Sparking Joy to Cope with Stress
Judith T. Moskowitz, PhD, MPH, and Ian Kwok, MA
Charitable organizations like Goodwill and the Salvation Army are reporting significant increases in donations over previous years. This sudden spike in generosity may be attributed to a tidying fever that’s literally swept the globe — otherwise known as the Marie Kondo effect.
Since the debut of the tidying guru’s Netflix show earlier this year, devotees and detractors alike have relentlessly dissected her unconventional methods — some of which include talking aloud to inanimate household objects and deciding whether they “spark joy” and, if not, thanking them before sending them on their way to the local second-hand shop to, one hopes, spark joy for someone else.
Marie Kondo’s method appears to be more than simply another approach to organize all the stuff that inevitably accumulates for many of us. As the show demonstrates, the KonMari philosophy is as much a psychological process as it is a physical sorting of possessions. From a psychological perspective, people can learn to harness the power of positive emotions like joy and gratitude which helps them deal with life stress across a spectrum from daily hassles to major loss. Consequently, a large part of the appeal of Marie Kondo’s book and show may lie in the ways the KonMari method helps us deal with increasing levels of stress associated with our current social and political climate.
Our research team at Northwestern University studies the adaptive role of positive emotion in coping with stress; our studies have shown that the exercises recommended in the KonMari method, like noticing what sparks joy and expressing gratitude, can help individuals cope with stressful life events. For example, in one recent study, we taught dementia caregivers skills to help focus on positive emotion through activities like noticing and savoring positive events, expressing gratitude, and engaging in acts of kindness.
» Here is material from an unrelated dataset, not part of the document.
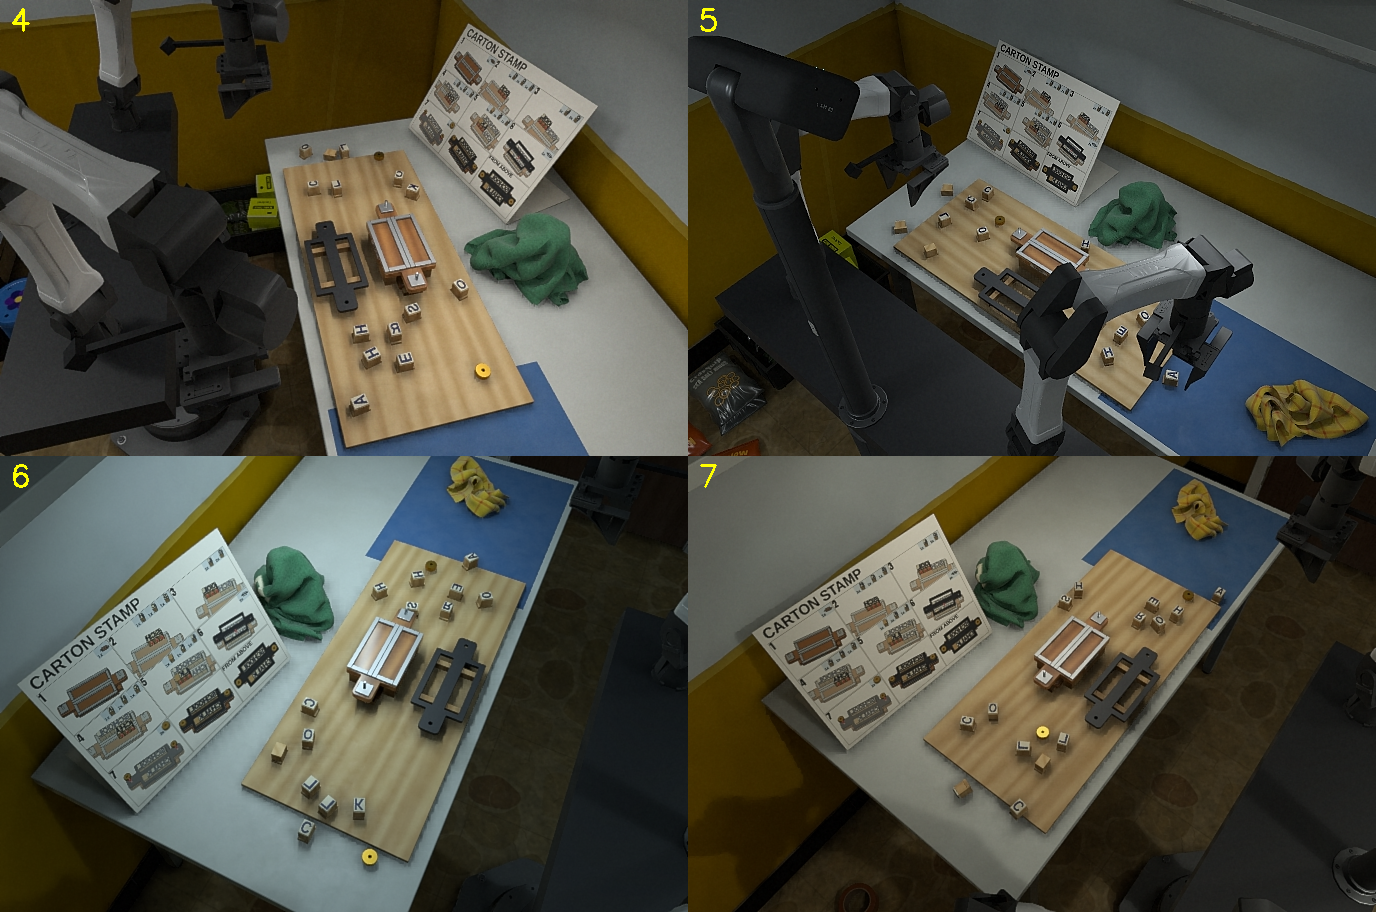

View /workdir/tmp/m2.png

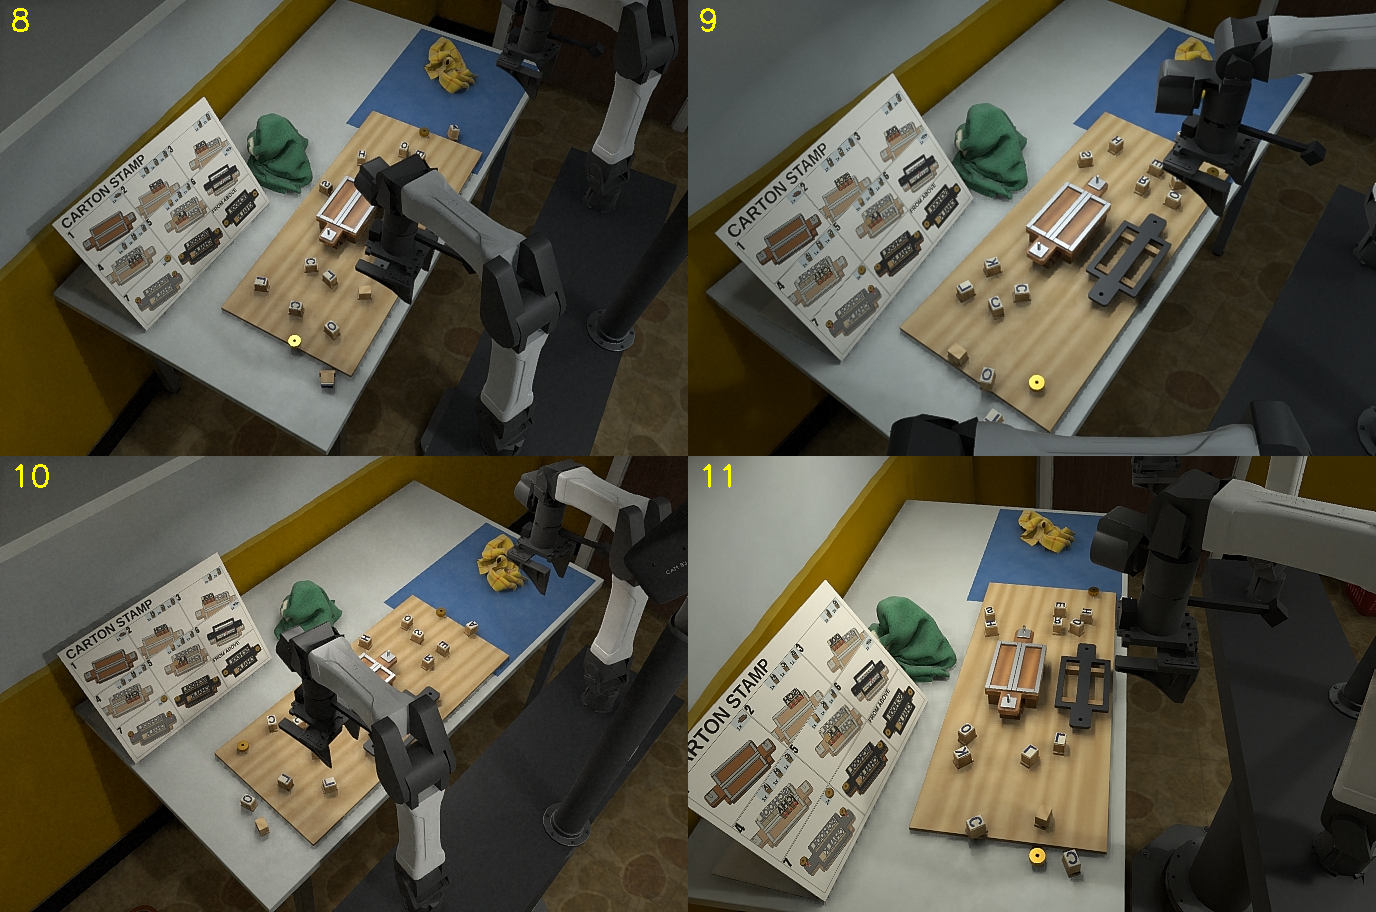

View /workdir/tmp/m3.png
Compared to a caregivers in a control group who simply reported their emotions daily, those in the positive emotion group had significantly lowered depression and increased appreciation of the positive aspects of caregiving. In another study with people newly diagnosed with HIV, those who learned the positive emotion skills were less likely to go on antidepressants over the course of the study and reported higher levels of happiness compared to participants in a control group who spent a comparable amount of time with study staff.
One could easily write off the KonMari method as a collective fantasy that taps into a pigeonholed narrative of Japanese culture. Kondo fondly recalls her childhood experiences as a Shinto shrine maiden as a source of inspiration for her tidying philosophy. But the way she talks about her guiding principles seems more broadly self-reflective; which speaks to our desire to pause, reflect, and be open to positive experiences in this modern moment.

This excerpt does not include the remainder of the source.